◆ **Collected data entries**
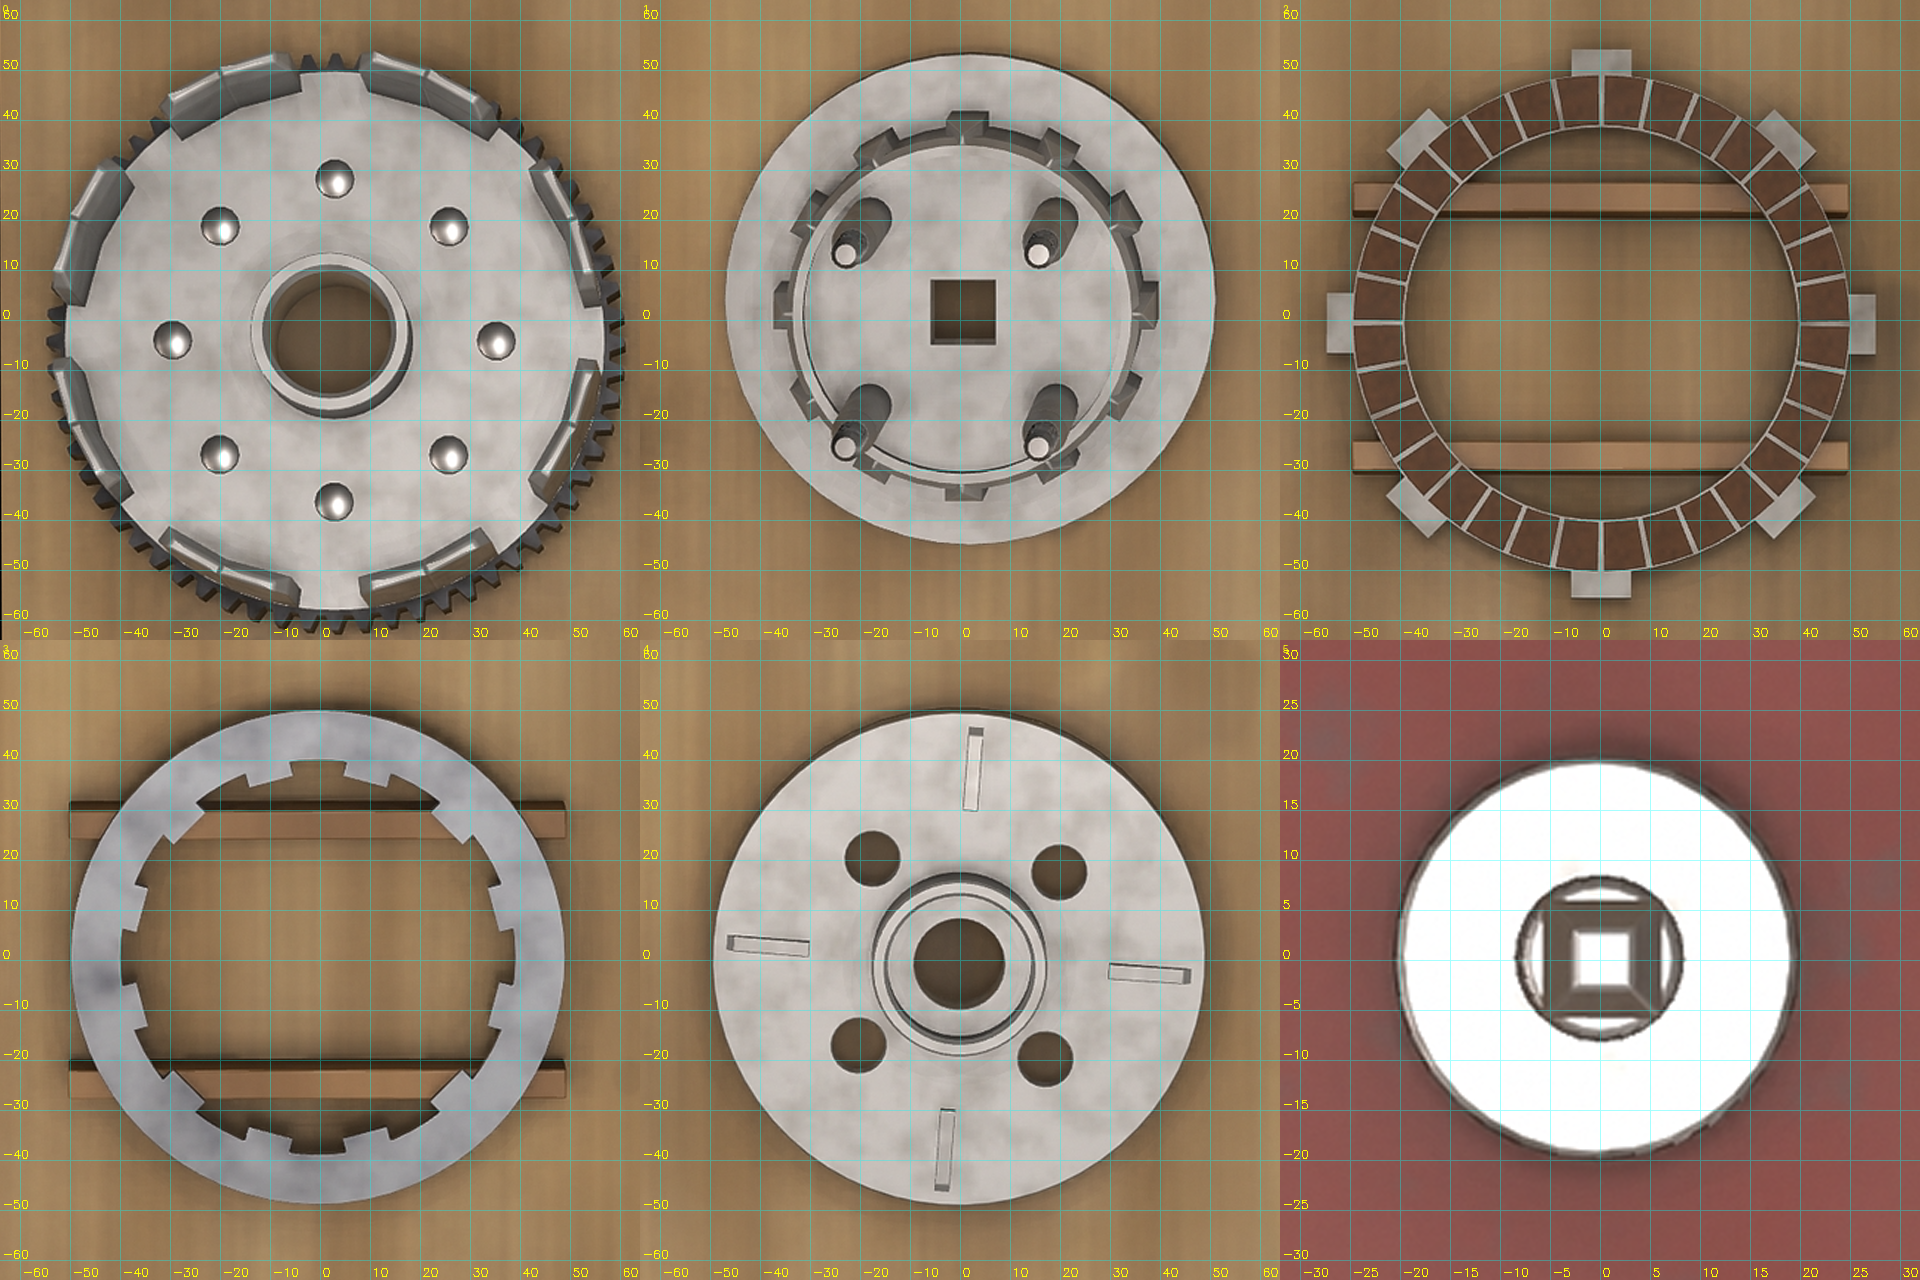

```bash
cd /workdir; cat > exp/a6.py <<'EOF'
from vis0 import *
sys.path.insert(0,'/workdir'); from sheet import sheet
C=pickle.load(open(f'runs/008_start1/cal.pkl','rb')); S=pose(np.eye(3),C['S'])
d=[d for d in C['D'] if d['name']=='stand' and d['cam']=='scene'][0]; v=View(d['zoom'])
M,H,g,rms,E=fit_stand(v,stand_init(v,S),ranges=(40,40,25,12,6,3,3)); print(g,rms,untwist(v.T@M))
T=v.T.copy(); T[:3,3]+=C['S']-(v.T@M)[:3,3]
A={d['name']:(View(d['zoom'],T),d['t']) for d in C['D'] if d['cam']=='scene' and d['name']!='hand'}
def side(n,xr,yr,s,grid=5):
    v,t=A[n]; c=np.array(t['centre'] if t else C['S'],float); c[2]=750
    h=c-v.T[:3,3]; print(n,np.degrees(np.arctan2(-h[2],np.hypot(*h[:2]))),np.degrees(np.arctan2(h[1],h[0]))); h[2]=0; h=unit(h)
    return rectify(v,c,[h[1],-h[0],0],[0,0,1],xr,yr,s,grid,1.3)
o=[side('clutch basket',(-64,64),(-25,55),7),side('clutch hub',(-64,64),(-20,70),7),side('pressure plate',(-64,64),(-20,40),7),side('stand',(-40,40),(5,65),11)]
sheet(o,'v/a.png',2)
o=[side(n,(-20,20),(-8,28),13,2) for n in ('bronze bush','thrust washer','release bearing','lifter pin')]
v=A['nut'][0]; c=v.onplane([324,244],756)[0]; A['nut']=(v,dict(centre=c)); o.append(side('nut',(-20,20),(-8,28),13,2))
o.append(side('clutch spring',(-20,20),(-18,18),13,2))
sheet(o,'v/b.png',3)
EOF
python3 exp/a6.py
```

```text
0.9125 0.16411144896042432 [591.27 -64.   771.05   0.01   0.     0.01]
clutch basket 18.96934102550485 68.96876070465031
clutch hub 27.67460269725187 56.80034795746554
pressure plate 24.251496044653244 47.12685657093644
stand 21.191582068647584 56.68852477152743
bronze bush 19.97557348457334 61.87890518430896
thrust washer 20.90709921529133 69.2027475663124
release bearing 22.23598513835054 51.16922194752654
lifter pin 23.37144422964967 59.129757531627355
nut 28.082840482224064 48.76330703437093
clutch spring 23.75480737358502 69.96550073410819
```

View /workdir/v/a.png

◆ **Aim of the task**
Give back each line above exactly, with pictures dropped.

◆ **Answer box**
```bash
cd /workdir; cat > exp/a6.py <<'EOF'
from vis0 import *
sys.path.insert(0,'/workdir'); from sheet import sheet
C=pickle.load(open(f'runs/008_start1/cal.pkl','rb')); S=pose(np.eye(3),C['S'])
d=[d for d in C['D'] if d['name']=='stand' and d['cam']=='scene'][0]; v=View(d['zoom'])
M,H,g,rms,E=fit_stand(v,stand_init(v,S),ranges=(40,40,25,12,6,3,3)); print(g,rms,untwist(v.T@M))
T=v.T.copy(); T[:3,3]+=C['S']-(v.T@M)[:3,3]
A={d['name']:(View(d['zoom'],T),d['t']) for d in C['D'] if d['cam']=='scene' and d['name']!='hand'}
def side(n,xr,yr,s,grid=5):
    v,t=A[n]; c=np.array(t['centre'] if t else C['S'],float); c[2]=750
    h=c-v.T[:3,3]; print(n,np.degrees(np.arctan2(-h[2],np.hypot(*h[:2]))),np.degrees(np.arctan2(h[1],h[0]))); h[2]=0; h=unit(h)
    return rectify(v,c,[h[1],-h[0],0],[0,0,1],xr,yr,s,grid,1.3)
o=[side('clutch basket',(-64,64),(-25,55),7),side('clutch hub',(-64,64),(-20,70),7),side('pressure plate',(-64,64),(-20,40),7),side('stand',(-40,40),(5,65),11)]
sheet(o,'v/a.png',2)
o=[side(n,(-20,20),(-8,28),13,2) for n in ('bronze bush','thrust washer','release bearing','lifter pin')]
v=A['nut'][0]; c=v.onplane([324,244],756)[0]; A['nut']=(v,dict(centre=c)); o.append(side('nut',(-20,20),(-8,28),13,2))
o.append(side('clutch spring',(-20,20),(-18,18),13,2))
sheet(o,'v/b.png',3)
EOF
python3 exp/a6.py
```

```text
0.9125 0.16411144896042432 [591.27 -64.   771.05   0.01   0.     0.01]
clutch basket 18.96934102550485 68.96876070465031
clutch hub 27.67460269725187 56.80034795746554
pressure plate 24.251496044653244 47.12685657093644
stand 21.191582068647584 56.68852477152743
bronze bush 19.97557348457334 61.87890518430896
thrust washer 20.90709921529133 69.2027475663124
release bearing 22.23598513835054 51.16922194752654
lifter pin 23.37144422964967 59.129757531627355
nut 28.082840482224064 48.76330703437093
clutch spring 23.75480737358502 69.96550073410819
```

View /workdir/v/a.png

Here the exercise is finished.